In the Museum of Natural History’s Glass Flowers gallery, intricate replicas of 847 species of plants handcrafted by 19th century glass artisans double as works of art. Nestled in the corner, a Louis Comfort Tiffany floriform vase, circa 1900, from Harvard Art Museums/Fogg Museum fits seamlessly into the collection.

Next door in a case in the museum’s Mineral Hall, one could easily mistake what appears to be a gray stone. But upon closer inspection, the calcified specimen, normally found in Harvard’s Countway Library of Medicine, is a bladder stone removed from a man in 1809.

Viewing an object from multiple perspectives helps students to engage, challenge their assumptions, explore history more deeply, and make connections between disciplines, said Gaskell and Ulrich. The exhibition and course are based on their work over the past several years with similar undergraduate and graduate seminars that explored how to write history from tangible things. Several items in the exhibit are objects studied by their earlier students.
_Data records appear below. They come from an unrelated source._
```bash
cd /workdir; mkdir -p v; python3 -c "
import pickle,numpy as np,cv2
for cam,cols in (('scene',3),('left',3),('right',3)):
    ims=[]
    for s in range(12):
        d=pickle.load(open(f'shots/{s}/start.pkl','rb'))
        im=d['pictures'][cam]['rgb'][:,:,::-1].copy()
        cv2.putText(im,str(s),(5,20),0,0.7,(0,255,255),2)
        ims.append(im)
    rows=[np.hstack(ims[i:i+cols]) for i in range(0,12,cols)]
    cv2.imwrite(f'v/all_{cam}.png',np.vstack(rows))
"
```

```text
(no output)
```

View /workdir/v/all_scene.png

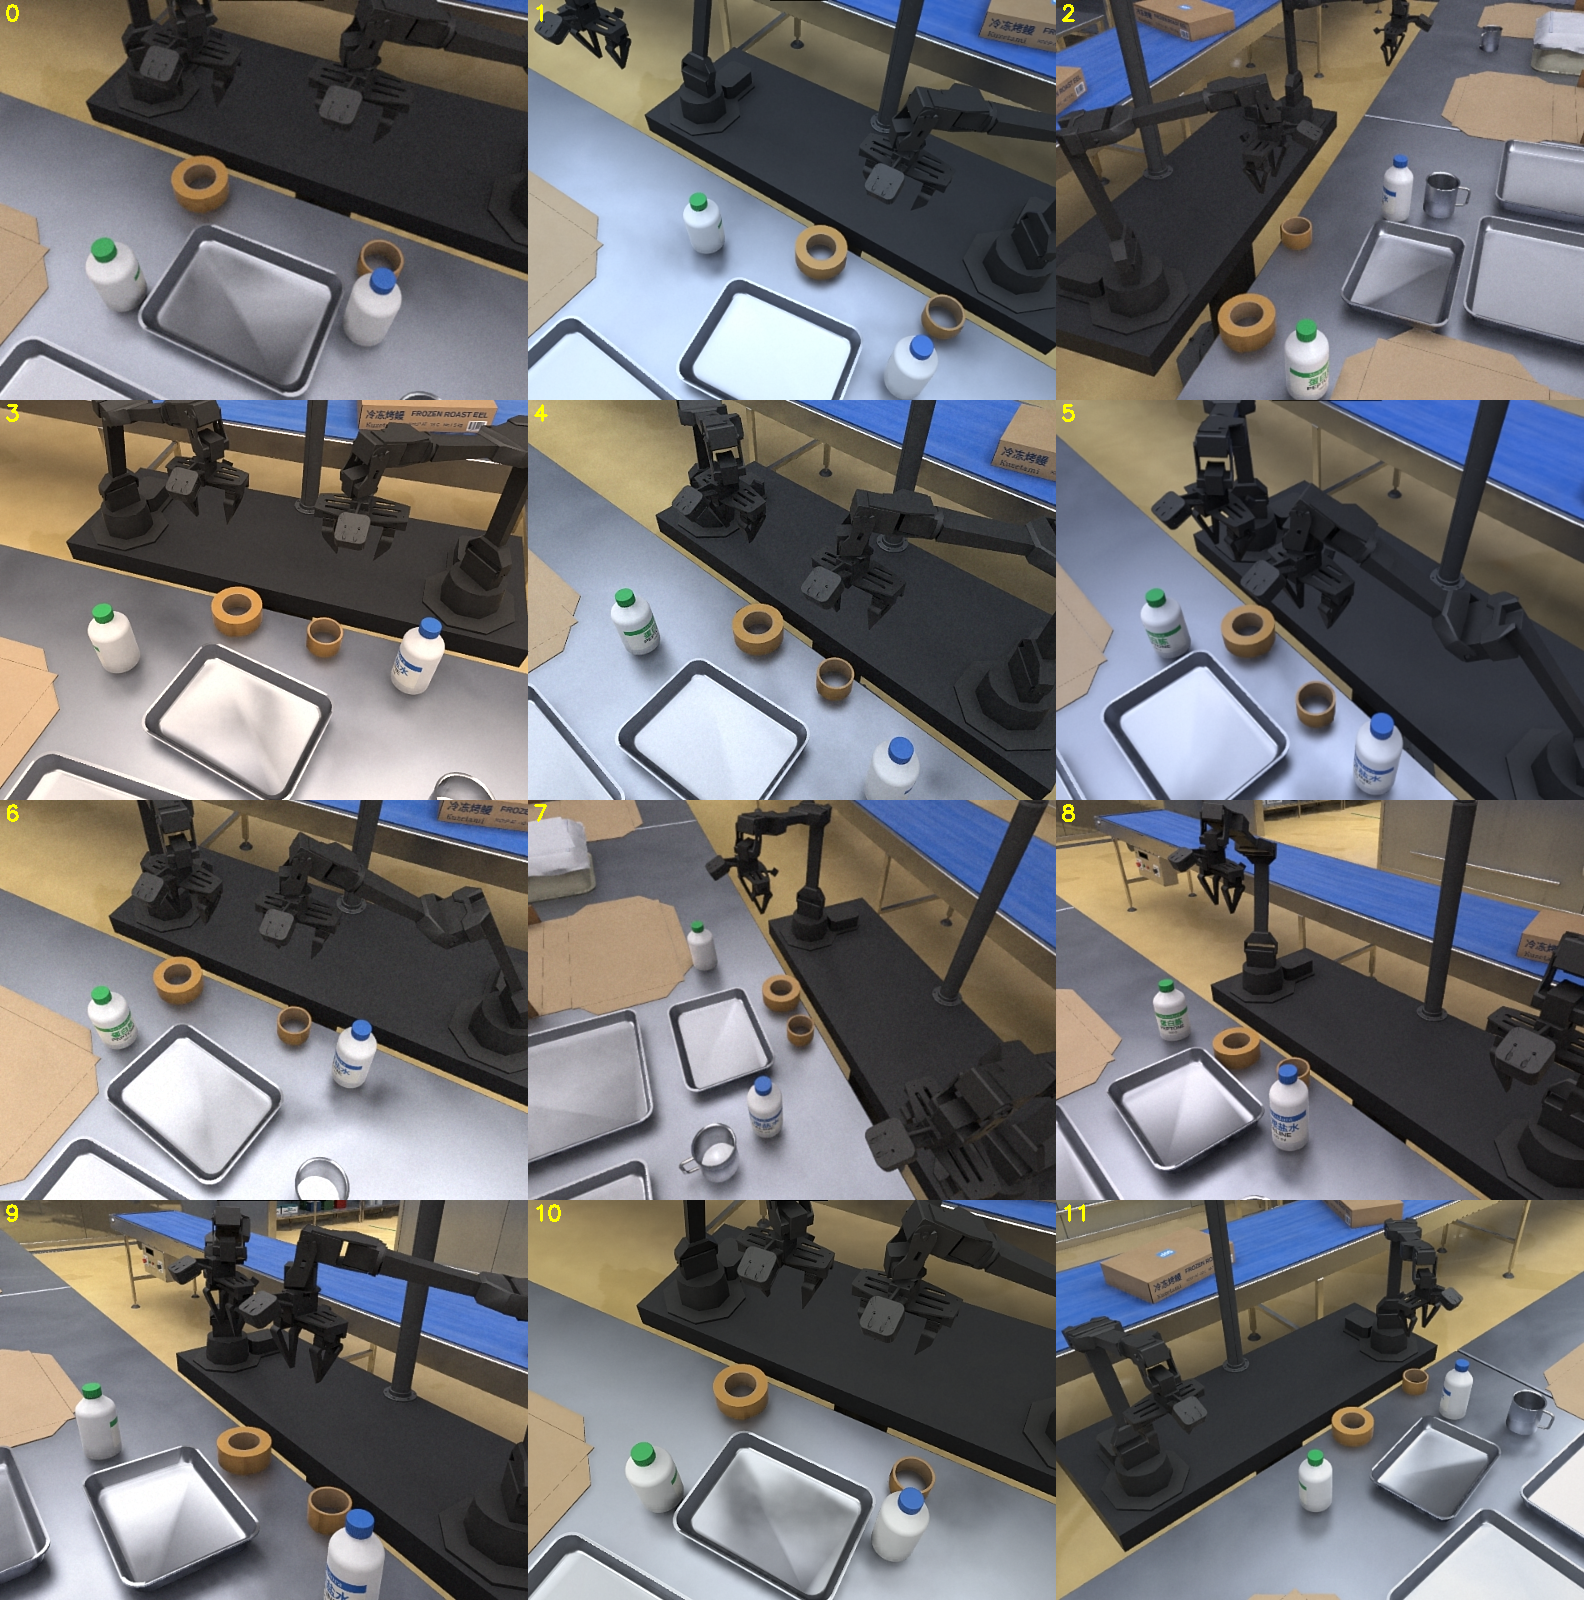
“We want to encourage students to think about what purpose categorizations serve, how do they function, how do they enable us to make knowledge claims, but how do they also inhibit us,” said Gaskell, Margaret S. Winthrop Curator and senior lecturer on history.

“It’s a question of human imagination,” he added, “of not taking the line of least intellectual resistance.”

A close-up of a Hughes-type printing telegraph by Louis-Clément Breguet, c. 1875.

In the class, students are required to visit exhibits weekly. “Mostly we want you to look,” notes the syllabus. In addition, course participants are required to write two short papers and produce a final project based on a reinterpretation of objects in the exhibit.

The class has been a runaway hit. Last month organizers were forced to relocate its weekly lectures to a larger auditorium to accommodate the 250 students who signed up.

“I just wanted to jump into the class right away because I absolutely love the museum collections at Harvard,” said sophomore and organismic and evolutionary biology concentrator Joseph Brancale.

After reviewing a selection of personal items that Gaskell and Ulrich brought to class earlier in the semester, including a starfish, a bronzed baby boot, and a Russian icon, Brancale said he noticed “discrepancies between the [established] categories.”

“If you look at the underside of a starfish and you see the radial symmetry and all the little patterns. … You can apply that to art later on.”

At its core, the class and exhibit, said Gaskell, reflect human interaction.

“If we can help students, and anyone who is interested, to appreciate the role of things in human interactions more fully, how those relationships change over time, and how we can understand not only other people who are our contemporaries, but also those who lived before, then I think we will have done our job.”

If you look at the underside of a starfish and you see the radial symmetry and all the little patterns. … You can apply that to art later on.”